What does she do for search administration?

Every month, Keller pulls search query metrics and analyzes them for areas of interest that currently lack a bookmark or good naturalized results. From this analysis, Keller can update the enterprise bookmarks across Microsoft.

“Sometimes this means removing or changing bookmarks that don’t currently meet our standards,” Keller says. “I also review proposed bookmarks and offer guidance to Microsoft teams looking to create bookmarks for their own sites, outside of Enterprise Search.”

This is the administrative work Willingham is talking about—bookmarks can be added, removed, or updated with ease. But the impact can be bigger than recapturing lost productivity.

“A year ago, there were no searches for COVID-19,” Willingham says. “We now get hundreds and thousands of searches a month. We went from zero to around 200 [between October and February]. There was no way to surface relevant results about COVID-19 because there were so few of them.”

But this was the trait the administrative search team was looking for—how to get better and proactive insights on Microsoft Search.
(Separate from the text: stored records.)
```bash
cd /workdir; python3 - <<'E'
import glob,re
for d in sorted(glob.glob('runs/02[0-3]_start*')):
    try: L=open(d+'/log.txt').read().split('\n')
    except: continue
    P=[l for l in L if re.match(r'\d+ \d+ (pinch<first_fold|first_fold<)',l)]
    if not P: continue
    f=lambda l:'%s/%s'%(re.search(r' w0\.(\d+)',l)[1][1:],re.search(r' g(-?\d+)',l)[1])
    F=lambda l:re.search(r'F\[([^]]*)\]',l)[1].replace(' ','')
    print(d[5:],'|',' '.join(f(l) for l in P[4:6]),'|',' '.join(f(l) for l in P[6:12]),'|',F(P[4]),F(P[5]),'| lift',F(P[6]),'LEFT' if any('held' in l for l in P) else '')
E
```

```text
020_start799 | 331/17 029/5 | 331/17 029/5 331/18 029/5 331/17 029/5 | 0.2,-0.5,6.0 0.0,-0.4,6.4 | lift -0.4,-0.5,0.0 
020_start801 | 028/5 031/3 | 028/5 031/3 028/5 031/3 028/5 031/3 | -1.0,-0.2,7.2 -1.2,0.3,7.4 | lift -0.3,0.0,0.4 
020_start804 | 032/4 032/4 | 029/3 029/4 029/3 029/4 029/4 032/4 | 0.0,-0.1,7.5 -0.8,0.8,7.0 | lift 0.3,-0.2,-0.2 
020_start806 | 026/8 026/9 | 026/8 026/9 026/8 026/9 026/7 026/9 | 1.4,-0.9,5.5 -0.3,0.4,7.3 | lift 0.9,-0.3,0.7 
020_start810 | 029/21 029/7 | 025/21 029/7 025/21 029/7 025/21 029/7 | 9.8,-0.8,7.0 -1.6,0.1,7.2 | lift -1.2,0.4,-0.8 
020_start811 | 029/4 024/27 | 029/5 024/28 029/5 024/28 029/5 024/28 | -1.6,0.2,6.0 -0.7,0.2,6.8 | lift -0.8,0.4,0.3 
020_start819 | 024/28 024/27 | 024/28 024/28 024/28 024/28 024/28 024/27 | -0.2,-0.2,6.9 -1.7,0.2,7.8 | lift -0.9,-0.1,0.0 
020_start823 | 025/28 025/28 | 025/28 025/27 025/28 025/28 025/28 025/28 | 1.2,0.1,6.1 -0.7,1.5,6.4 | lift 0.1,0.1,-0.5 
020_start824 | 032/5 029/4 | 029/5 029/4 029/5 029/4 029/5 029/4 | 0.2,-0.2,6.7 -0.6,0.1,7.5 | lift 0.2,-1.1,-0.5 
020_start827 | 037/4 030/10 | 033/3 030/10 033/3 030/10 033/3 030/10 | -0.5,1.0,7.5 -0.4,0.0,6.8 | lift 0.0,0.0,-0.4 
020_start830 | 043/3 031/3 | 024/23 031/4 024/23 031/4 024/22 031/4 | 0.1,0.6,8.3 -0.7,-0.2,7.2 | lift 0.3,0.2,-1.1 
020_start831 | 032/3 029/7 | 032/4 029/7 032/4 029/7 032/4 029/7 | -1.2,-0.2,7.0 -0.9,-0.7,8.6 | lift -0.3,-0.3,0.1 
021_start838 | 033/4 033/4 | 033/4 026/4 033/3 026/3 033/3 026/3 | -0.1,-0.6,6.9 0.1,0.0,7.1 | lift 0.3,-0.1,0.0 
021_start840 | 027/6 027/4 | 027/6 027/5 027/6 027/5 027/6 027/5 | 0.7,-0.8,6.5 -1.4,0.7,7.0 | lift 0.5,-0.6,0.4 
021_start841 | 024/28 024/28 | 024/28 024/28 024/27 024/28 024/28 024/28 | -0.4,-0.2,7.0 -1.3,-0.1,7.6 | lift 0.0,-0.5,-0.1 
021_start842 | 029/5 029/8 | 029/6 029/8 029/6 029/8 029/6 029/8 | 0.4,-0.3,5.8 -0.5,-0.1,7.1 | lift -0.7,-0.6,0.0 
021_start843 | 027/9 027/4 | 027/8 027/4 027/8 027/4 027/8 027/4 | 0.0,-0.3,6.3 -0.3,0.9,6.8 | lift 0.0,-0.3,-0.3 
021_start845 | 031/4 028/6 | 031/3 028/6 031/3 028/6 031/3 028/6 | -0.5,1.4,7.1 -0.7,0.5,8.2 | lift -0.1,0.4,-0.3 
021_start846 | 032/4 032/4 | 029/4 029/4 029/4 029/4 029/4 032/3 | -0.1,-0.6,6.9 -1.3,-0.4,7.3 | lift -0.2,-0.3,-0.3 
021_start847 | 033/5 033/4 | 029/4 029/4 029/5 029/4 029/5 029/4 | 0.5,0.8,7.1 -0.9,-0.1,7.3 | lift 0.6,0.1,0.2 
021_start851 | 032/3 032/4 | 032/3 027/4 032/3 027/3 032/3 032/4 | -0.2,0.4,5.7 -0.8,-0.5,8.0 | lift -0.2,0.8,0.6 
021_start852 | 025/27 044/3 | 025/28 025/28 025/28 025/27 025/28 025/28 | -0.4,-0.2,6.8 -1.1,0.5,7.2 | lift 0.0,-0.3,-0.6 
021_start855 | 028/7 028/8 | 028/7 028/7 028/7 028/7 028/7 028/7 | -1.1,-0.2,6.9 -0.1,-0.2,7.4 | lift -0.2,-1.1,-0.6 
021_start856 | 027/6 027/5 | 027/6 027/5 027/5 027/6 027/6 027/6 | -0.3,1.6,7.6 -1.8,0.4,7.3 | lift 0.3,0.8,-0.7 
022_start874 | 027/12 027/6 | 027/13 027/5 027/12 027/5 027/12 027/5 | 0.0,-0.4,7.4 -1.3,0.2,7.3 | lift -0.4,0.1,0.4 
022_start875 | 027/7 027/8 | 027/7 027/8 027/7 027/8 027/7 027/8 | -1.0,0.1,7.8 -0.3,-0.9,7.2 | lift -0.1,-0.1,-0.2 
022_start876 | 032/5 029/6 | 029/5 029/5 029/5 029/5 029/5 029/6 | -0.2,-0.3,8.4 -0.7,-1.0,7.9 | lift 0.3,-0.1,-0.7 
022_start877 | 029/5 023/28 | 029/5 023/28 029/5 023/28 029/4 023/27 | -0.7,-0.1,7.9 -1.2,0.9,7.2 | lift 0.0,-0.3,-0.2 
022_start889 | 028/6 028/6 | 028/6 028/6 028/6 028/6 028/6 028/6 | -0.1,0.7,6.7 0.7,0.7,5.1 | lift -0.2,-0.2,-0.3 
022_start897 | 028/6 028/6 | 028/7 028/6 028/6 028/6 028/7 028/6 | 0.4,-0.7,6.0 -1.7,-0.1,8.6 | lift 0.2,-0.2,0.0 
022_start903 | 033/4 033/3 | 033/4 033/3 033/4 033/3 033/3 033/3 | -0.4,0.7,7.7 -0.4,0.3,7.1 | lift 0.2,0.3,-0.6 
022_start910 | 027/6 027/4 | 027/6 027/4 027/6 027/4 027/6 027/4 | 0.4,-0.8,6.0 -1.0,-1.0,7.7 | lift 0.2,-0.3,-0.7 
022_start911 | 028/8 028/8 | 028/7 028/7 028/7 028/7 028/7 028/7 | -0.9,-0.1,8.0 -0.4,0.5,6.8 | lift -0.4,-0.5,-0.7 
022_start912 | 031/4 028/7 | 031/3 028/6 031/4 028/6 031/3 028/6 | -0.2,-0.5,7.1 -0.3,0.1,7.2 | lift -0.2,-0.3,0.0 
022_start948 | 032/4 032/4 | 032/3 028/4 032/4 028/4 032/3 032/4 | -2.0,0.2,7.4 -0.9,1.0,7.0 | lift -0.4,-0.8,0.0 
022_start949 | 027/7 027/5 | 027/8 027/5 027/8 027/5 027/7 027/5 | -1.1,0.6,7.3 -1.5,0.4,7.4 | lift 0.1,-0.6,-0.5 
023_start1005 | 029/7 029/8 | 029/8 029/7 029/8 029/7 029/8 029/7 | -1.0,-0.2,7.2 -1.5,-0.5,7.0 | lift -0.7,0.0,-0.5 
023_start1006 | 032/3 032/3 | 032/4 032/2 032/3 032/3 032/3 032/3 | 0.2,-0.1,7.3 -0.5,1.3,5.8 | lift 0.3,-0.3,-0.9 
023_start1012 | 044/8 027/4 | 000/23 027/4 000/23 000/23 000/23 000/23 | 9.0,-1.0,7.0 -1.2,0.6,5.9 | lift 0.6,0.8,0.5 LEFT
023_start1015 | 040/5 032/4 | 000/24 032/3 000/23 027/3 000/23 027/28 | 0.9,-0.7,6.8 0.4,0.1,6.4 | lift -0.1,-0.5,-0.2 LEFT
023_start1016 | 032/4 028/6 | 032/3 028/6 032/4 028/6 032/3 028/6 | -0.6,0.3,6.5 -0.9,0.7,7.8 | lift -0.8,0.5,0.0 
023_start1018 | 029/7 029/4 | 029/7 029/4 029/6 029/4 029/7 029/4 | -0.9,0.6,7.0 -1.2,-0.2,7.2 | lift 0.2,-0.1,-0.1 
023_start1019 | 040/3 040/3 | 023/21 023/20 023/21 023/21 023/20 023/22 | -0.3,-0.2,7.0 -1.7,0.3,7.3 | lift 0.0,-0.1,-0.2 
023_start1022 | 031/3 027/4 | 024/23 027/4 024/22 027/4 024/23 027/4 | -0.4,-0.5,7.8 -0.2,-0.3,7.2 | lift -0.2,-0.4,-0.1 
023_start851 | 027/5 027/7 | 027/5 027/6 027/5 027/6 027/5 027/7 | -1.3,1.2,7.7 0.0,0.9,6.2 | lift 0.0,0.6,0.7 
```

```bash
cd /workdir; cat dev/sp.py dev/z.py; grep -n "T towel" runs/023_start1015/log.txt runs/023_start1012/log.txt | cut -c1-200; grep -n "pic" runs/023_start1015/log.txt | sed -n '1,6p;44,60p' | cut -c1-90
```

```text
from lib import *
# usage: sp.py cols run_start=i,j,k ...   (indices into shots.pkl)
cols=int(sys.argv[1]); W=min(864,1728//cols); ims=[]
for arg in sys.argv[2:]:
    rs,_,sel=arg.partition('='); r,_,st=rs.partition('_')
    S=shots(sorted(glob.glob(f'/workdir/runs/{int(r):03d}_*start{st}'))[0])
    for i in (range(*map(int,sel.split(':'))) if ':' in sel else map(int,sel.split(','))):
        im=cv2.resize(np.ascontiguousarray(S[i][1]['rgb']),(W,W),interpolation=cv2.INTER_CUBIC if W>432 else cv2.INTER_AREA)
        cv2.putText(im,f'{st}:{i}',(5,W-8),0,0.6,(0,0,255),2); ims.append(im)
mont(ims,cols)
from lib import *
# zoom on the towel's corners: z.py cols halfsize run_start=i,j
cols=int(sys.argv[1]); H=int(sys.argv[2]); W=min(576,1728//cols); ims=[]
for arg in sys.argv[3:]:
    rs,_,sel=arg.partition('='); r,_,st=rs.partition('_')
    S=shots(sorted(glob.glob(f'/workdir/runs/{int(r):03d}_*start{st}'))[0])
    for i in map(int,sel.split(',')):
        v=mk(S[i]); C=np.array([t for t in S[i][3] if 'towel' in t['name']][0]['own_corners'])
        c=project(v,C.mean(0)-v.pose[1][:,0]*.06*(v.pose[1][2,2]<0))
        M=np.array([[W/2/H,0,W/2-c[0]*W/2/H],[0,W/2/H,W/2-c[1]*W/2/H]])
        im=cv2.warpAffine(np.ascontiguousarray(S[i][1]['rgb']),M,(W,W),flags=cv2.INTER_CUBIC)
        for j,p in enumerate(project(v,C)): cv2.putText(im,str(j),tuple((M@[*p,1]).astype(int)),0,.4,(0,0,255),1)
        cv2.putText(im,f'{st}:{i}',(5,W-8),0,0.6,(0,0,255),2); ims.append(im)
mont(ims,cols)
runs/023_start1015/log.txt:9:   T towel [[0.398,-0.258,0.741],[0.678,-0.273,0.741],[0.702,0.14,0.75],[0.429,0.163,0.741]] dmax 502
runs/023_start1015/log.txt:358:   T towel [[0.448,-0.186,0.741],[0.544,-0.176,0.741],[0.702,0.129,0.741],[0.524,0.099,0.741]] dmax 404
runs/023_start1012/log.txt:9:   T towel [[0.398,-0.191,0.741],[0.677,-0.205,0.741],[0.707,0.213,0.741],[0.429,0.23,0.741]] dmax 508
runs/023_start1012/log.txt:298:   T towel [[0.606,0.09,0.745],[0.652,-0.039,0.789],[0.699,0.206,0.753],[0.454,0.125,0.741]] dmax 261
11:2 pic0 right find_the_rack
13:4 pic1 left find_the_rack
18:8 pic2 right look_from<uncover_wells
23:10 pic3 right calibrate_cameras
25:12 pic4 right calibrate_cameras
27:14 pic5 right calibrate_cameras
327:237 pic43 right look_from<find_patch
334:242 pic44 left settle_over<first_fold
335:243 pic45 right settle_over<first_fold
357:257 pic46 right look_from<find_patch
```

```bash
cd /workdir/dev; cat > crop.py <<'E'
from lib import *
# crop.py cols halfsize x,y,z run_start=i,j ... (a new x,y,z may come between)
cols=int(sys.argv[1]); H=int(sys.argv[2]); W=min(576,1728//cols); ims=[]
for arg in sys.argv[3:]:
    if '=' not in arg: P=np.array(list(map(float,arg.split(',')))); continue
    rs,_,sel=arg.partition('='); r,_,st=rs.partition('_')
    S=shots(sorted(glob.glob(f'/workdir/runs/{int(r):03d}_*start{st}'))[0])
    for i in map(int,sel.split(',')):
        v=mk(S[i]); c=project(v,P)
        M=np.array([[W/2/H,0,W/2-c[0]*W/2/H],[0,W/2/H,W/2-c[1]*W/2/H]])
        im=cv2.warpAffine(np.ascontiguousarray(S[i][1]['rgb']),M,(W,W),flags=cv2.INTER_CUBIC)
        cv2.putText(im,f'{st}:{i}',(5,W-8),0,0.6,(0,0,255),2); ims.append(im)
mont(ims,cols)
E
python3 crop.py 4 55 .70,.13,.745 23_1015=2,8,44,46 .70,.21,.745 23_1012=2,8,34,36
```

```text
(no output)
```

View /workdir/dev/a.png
Informed by current events, the team sought to anticipate which results users would be looking for.

“We asked if there should be a bookmark for the right COVID-19 link,” Keller says.

Willingham and Keller reached out to Corporate Communications about where to direct Microsoft users searching for information on COVID-19. That team was putting together a landing page for employees dedicated to content on the topic, including a FAQ. The bookmark was quickly built and deployed.

This was February 2020.

“The next month, the volume of searches for COVID-19 went up 40-fold,” Willingham says. “Maybe users would have found the info on their own, but as search volume was growing, 8,000 times a month they would nearly always find what they were looking for quickly, thanks to the bookmark.”

That’s the main goal of a search administrator.

Bright future for bookmarks

So, what’s next for Microsoft Search and bookmarks?

“More telemetry,” Willingham says. “The custom telemetry that we created is something any customer can do. It’s a capability within SharePoint.”

Having even more metrics will also help to further quantify Willingham’s findings.

“We erred on the low side for our productivity numbers, but it shows what’s possible for a medium or large company.”

Both Willingham and Keller are excited to see others adopt bookmarks as a way of improving Microsoft Search.

“Bookmarks are easy to put in,” Keller says. “The owner of the content tells us what the URL is, and some basic info such as a preliminary title and description. We figure out the appropriate keywords, update the basic info where needed, and then say ‘Go.’”

It all adds up to a better experience for employees when they need to go looking for something.

“The same tools we use to optimize bookmarks are available to everyone,” Willingham says. “That’s why they’re so useful for productivity. When combined with telemetry, you can really gain some unexpected insights into the productivity of your organization.”